I guess you might be in one of those situations where decision-makers are saying, before we put more money into the site (for a better server) we want to see more success. Well guess what? That's technically impossible. If you get more traffic, your site will go down - taking the Google Analytics tracking script with it. So all that traffic will be invisible to them, and they'll never have the data to decide that they need better. As such, it's a self-fulfilling circle here unless they'll just budge
What you're in danger of here, is taking an old mule on its last legs and 'optimising it'. Give it reinforced leg-braces, stuff it full of steroids. It all helps a bit, but ... you know, never be surprised when it entirely fails to beat an actual race-horse. It's not winning the grand national, the old girl (the hosting environment) simply doesn't have it in her
So what's the problem? Not enough processing power (brain-power) for the server? Not enough RAM (memory)? Not enough bandwidth?
It could be any or all of the above. When someone requests data (web-pages) from your server, three basic things have to happen. The server has to 'think of' what the user wants, if the processor can't keep up - then no matter how good the bandwidth, it's like putting "2+2=4" on a huge blackboard and expecting it to look good, look sophisticated (it won't). Next you have local memory. Once the server thinks of what it has to 'assemble' for the user, those lego pieces have to be put down in (very) temporary 'storage' before they can be shipped to the user. If you have great processing power and bandwidth on your server, great - but if it's funneled through narrow local memory... It's like trying to fit the entire theory of general relatively on one corner of a post-it note. It's not happening
Finally you have your bandwidth. If everything else is great and your bandwidth sucks, then locally you generate complex pages really fast - but can't get them 'shipped' to the user in a timely fashion
I don't know what the exact problem(s) with you server are, but it sucks. You have to investigate and secure better spend, or it will never ever improve!

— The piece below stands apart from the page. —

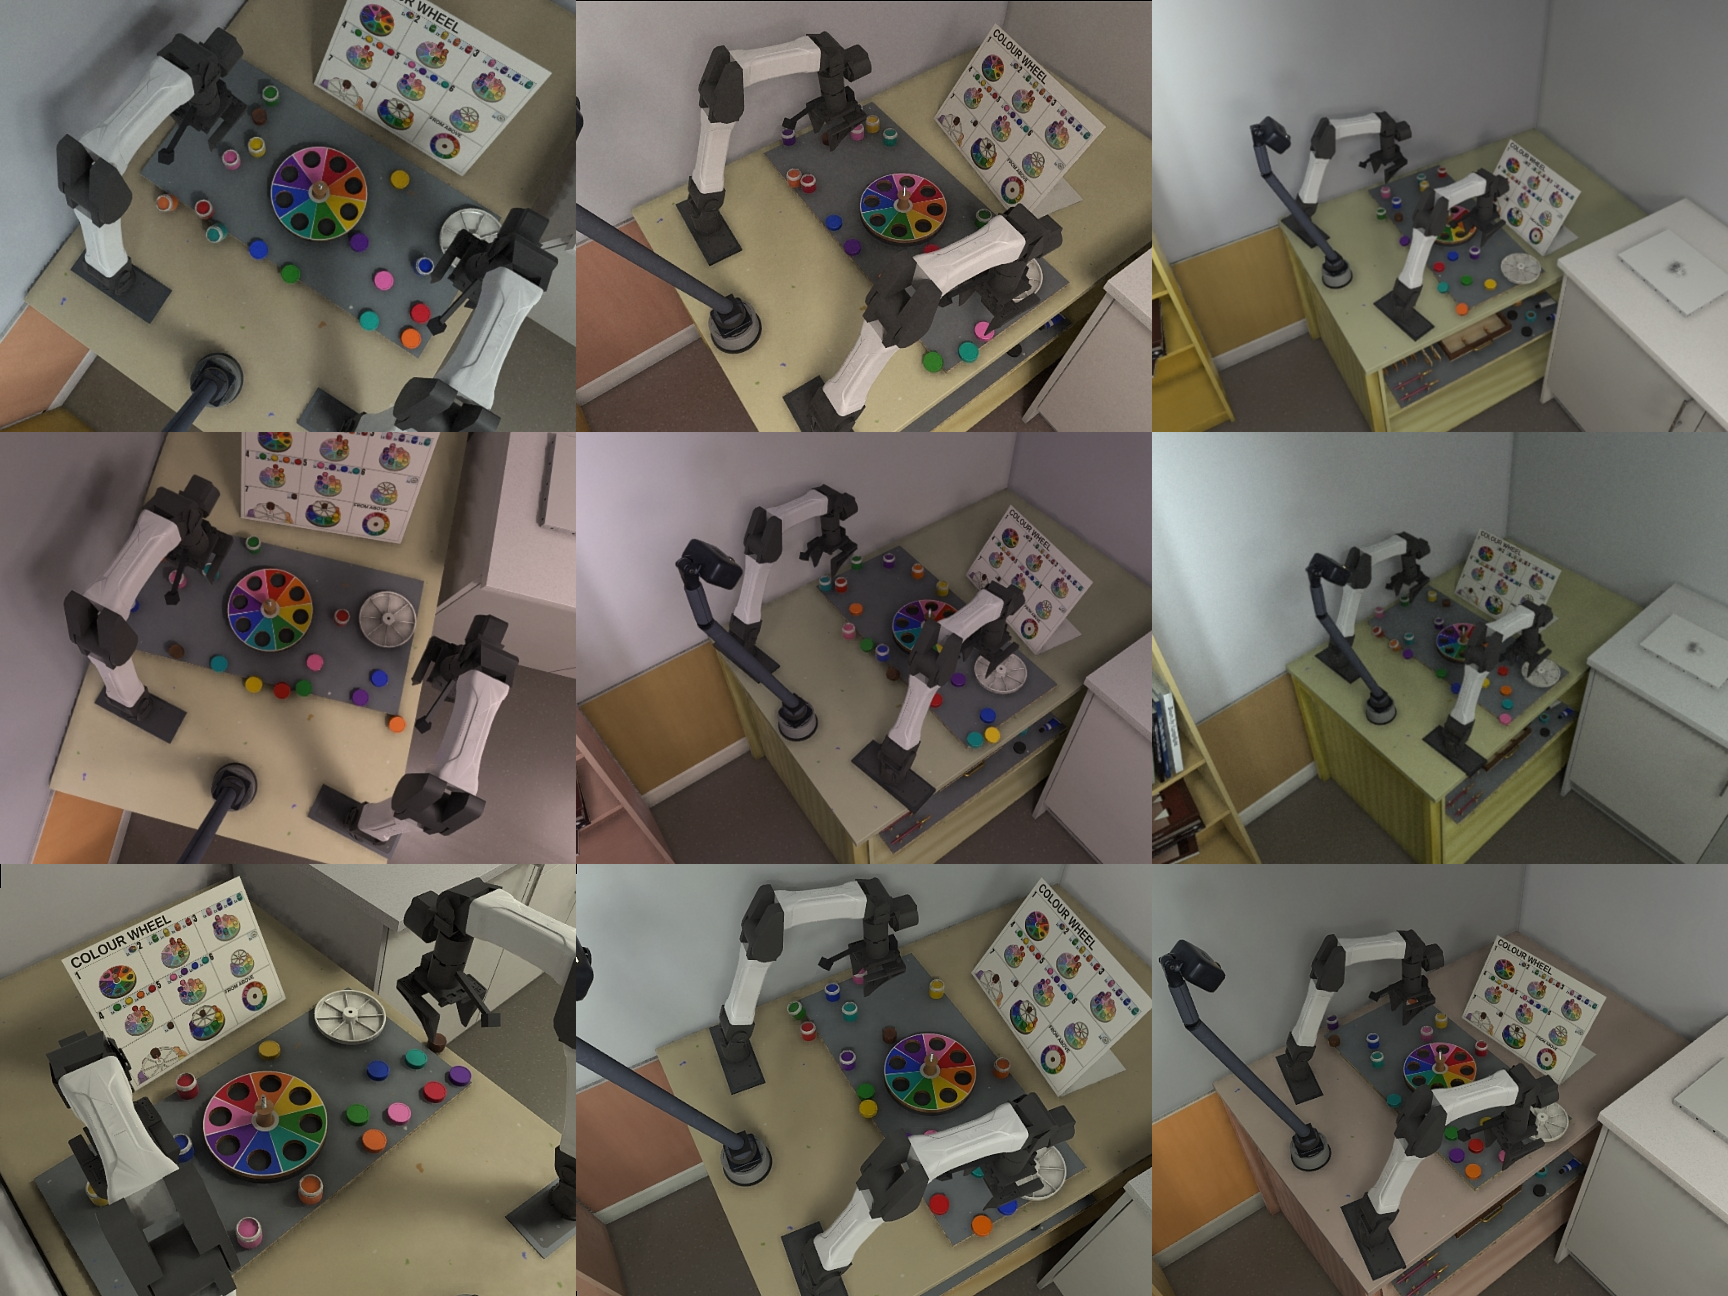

Quite often, page-speed changes only influence moderate gains in Google's SERPs. That's because once you reach a certain standard, most users will be satisfied and so will Google. But in your extreme situation, I can well mark that - you will be under nasty algorithmic SERP devaluations.
Dev changes and coding will only get you so far, at the end of the day your site needs a good home to live in. Currently, it doesn't have one. It doesn't live on a server that Google would take seriously for an online business (IMO)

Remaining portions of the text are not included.